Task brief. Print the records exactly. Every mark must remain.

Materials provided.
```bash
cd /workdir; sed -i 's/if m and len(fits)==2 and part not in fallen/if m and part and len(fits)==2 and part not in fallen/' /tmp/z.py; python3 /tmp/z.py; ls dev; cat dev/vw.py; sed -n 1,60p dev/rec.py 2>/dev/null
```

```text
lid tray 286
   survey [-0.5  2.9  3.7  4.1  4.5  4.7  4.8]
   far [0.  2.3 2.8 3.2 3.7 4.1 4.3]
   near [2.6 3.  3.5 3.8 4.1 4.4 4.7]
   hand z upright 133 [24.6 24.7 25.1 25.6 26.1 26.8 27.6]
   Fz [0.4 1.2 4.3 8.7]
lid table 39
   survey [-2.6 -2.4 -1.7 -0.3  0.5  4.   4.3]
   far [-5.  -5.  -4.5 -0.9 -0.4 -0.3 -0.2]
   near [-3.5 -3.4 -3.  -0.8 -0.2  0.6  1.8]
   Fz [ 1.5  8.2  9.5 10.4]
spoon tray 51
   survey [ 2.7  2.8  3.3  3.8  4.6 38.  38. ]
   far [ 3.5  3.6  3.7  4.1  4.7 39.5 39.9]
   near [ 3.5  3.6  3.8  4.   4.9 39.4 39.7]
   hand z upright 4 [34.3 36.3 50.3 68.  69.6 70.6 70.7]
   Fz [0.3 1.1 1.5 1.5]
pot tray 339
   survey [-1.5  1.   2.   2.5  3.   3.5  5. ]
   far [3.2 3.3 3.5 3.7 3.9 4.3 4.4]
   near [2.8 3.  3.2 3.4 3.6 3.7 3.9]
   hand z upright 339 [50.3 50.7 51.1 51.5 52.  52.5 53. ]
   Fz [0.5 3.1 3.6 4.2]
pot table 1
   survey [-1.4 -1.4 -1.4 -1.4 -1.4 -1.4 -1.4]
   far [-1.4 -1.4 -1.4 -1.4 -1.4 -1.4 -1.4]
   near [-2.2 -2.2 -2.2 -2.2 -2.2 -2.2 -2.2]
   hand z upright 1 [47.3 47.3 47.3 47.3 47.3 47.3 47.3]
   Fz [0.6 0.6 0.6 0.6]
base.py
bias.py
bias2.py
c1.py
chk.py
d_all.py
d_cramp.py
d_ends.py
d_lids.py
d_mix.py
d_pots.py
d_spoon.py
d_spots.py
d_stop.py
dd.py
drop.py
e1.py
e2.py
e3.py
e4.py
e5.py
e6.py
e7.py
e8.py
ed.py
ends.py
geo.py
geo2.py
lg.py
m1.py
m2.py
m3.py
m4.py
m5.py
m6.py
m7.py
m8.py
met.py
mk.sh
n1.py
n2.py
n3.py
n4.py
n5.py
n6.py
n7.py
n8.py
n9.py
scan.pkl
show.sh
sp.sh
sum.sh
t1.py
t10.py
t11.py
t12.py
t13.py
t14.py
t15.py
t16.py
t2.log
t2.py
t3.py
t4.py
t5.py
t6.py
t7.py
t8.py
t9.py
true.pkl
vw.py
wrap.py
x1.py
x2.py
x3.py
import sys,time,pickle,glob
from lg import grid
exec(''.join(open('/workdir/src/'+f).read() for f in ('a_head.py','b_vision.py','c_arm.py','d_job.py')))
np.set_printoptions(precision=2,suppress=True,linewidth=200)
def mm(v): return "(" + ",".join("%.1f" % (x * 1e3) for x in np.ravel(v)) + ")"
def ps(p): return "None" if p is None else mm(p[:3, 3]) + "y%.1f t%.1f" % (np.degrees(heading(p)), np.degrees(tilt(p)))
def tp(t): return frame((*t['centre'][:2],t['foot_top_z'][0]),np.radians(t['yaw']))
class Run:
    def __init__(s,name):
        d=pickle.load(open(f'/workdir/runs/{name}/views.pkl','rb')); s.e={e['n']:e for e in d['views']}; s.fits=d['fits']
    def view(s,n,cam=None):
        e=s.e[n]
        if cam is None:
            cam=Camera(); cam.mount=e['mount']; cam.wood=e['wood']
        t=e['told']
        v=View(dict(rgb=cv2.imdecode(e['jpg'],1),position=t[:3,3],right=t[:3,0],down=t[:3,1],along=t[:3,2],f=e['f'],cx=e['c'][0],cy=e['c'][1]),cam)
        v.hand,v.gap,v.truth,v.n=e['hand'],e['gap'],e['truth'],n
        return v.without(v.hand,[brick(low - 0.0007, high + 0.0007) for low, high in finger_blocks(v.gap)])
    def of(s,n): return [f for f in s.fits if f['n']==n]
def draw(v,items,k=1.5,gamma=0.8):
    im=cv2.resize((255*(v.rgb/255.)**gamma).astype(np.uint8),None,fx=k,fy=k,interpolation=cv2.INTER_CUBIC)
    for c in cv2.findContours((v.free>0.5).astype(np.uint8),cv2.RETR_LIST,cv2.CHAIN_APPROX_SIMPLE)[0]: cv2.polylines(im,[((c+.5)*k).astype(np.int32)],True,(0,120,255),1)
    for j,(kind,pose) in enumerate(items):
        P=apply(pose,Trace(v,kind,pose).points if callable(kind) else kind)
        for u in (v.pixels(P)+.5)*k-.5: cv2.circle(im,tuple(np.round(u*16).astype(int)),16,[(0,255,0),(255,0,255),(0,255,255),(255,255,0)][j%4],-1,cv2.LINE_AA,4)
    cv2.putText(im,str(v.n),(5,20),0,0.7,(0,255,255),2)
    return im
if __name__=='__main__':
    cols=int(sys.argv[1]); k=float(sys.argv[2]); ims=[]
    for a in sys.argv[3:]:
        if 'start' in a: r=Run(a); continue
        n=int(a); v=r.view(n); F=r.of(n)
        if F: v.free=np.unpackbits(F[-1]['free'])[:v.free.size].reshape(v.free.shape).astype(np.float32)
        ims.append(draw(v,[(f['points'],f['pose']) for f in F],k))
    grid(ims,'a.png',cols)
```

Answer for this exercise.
```bash
cd /workdir; sed -i 's/if m and len(fits)==2 and part not in fallen/if m and part and len(fits)==2 and part not in fallen/' /tmp/z.py; python3 /tmp/z.py; ls dev; cat dev/vw.py; sed -n 1,60p dev/rec.py 2>/dev/null
```

```text
lid tray 286
   survey [-0.5  2.9  3.7  4.1  4.5  4.7  4.8]
   far [0.  2.3 2.8 3.2 3.7 4.1 4.3]
   near [2.6 3.  3.5 3.8 4.1 4.4 4.7]
   hand z upright 133 [24.6 24.7 25.1 25.6 26.1 26.8 27.6]
   Fz [0.4 1.2 4.3 8.7]
lid table 39
   survey [-2.6 -2.4 -1.7 -0.3  0.5  4.   4.3]
   far [-5.  -5.  -4.5 -0.9 -0.4 -0.3 -0.2]
   near [-3.5 -3.4 -3.  -0.8 -0.2  0.6  1.8]
   Fz [ 1.5  8.2  9.5 10.4]
spoon tray 51
   survey [ 2.7  2.8  3.3  3.8  4.6 38.  38. ]
   far [ 3.5  3.6  3.7  4.1  4.7 39.5 39.9]
   near [ 3.5  3.6  3.8  4.   4.9 39.4 39.7]
   hand z upright 4 [34.3 36.3 50.3 68.  69.6 70.6 70.7]
   Fz [0.3 1.1 1.5 1.5]
pot tray 339
   survey [-1.5  1.   2.   2.5  3.   3.5  5. ]
   far [3.2 3.3 3.5 3.7 3.9 4.3 4.4]
   near [2.8 3.  3.2 3.4 3.6 3.7 3.9]
   hand z upright 339 [50.3 50.7 51.1 51.5 52.  52.5 53. ]
   Fz [0.5 3.1 3.6 4.2]
pot table 1
   survey [-1.4 -1.4 -1.4 -1.4 -1.4 -1.4 -1.4]
   far [-1.4 -1.4 -1.4 -1.4 -1.4 -1.4 -1.4]
   near [-2.2 -2.2 -2.2 -2.2 -2.2 -2.2 -2.2]
   hand z upright 1 [47.3 47.3 47.3 47.3 47.3 47.3 47.3]
   Fz [0.6 0.6 0.6 0.6]
base.py
bias.py
bias2.py
c1.py
chk.py
d_all.py
d_cramp.py
d_ends.py
d_lids.py
d_mix.py
d_pots.py
d_spoon.py
d_spots.py
d_stop.py
dd.py
drop.py
e1.py
e2.py
e3.py
e4.py
e5.py
e6.py
e7.py
e8.py
ed.py
ends.py
geo.py
geo2.py
lg.py
m1.py
m2.py
m3.py
m4.py
m5.py
m6.py
m7.py
m8.py
met.py
mk.sh
n1.py
n2.py
n3.py
n4.py
n5.py
n6.py
n7.py
n8.py
n9.py
scan.pkl
show.sh
sp.sh
sum.sh
t1.py
t10.py
t11.py
t12.py
t13.py
t14.py
t15.py
t16.py
t2.log
t2.py
t3.py
t4.py
t5.py
t6.py
t7.py
t8.py
t9.py
true.pkl
vw.py
wrap.py
x1.py
x2.py
x3.py
import sys,time,pickle,glob
from lg import grid
exec(''.join(open('/workdir/src/'+f).read() for f in ('a_head.py','b_vision.py','c_arm.py','d_job.py')))
np.set_printoptions(precision=2,suppress=True,linewidth=200)
def mm(v): return "(" + ",".join("%.1f" % (x * 1e3) for x in np.ravel(v)) + ")"
def ps(p): return "None" if p is None else mm(p[:3, 3]) + "y%.1f t%.1f" % (np.degrees(heading(p)), np.degrees(tilt(p)))
def tp(t): return frame((*t['centre'][:2],t['foot_top_z'][0]),np.radians(t['yaw']))
class Run:
    def __init__(s,name):
        d=pickle.load(open(f'/workdir/runs/{name}/views.pkl','rb')); s.e={e['n']:e for e in d['views']}; s.fits=d['fits']
    def view(s,n,cam=None):
        e=s.e[n]
        if cam is None:
            cam=Camera(); cam.mount=e['mount']; cam.wood=e['wood']
        t=e['told']
        v=View(dict(rgb=cv2.imdecode(e['jpg'],1),position=t[:3,3],right=t[:3,0],down=t[:3,1],along=t[:3,2],f=e['f'],cx=e['c'][0],cy=e['c'][1]),cam)
        v.hand,v.gap,v.truth,v.n=e['hand'],e['gap'],e['truth'],n
        return v.without(v.hand,[brick(low - 0.0007, high + 0.0007) for low, high in finger_blocks(v.gap)])
    def of(s,n): return [f for f in s.fits if f['n']==n]
def draw(v,items,k=1.5,gamma=0.8):
    im=cv2.resize((255*(v.rgb/255.)**gamma).astype(np.uint8),None,fx=k,fy=k,interpolation=cv2.INTER_CUBIC)
    for c in cv2.findContours((v.free>0.5).astype(np.uint8),cv2.RETR_LIST,cv2.CHAIN_APPROX_SIMPLE)[0]: cv2.polylines(im,[((c+.5)*k).astype(np.int32)],True,(0,120,255),1)
    for j,(kind,pose) in enumerate(items):
        P=apply(pose,Trace(v,kind,pose).points if callable(kind) else kind)
        for u in (v.pixels(P)+.5)*k-.5: cv2.circle(im,tuple(np.round(u*16).astype(int)),16,[(0,255,0),(255,0,255),(0,255,255),(255,255,0)][j%4],-1,cv2.LINE_AA,4)
    cv2.putText(im,str(v.n),(5,20),0,0.7,(0,255,255),2)
    return im
if __name__=='__main__':
    cols=int(sys.argv[1]); k=float(sys.argv[2]); ims=[]
    for a in sys.argv[3:]:
        if 'start' in a: r=Run(a); continue
        n=int(a); v=r.view(n); F=r.of(n)
        if F: v.free=np.unpackbits(F[-1]['free'])[:v.free.size].reshape(v.free.shape).astype(np.float32)
        ims.append(draw(v,[(f['points'],f['pose']) for f in F],k))
    grid(ims,'a.png',cols)
```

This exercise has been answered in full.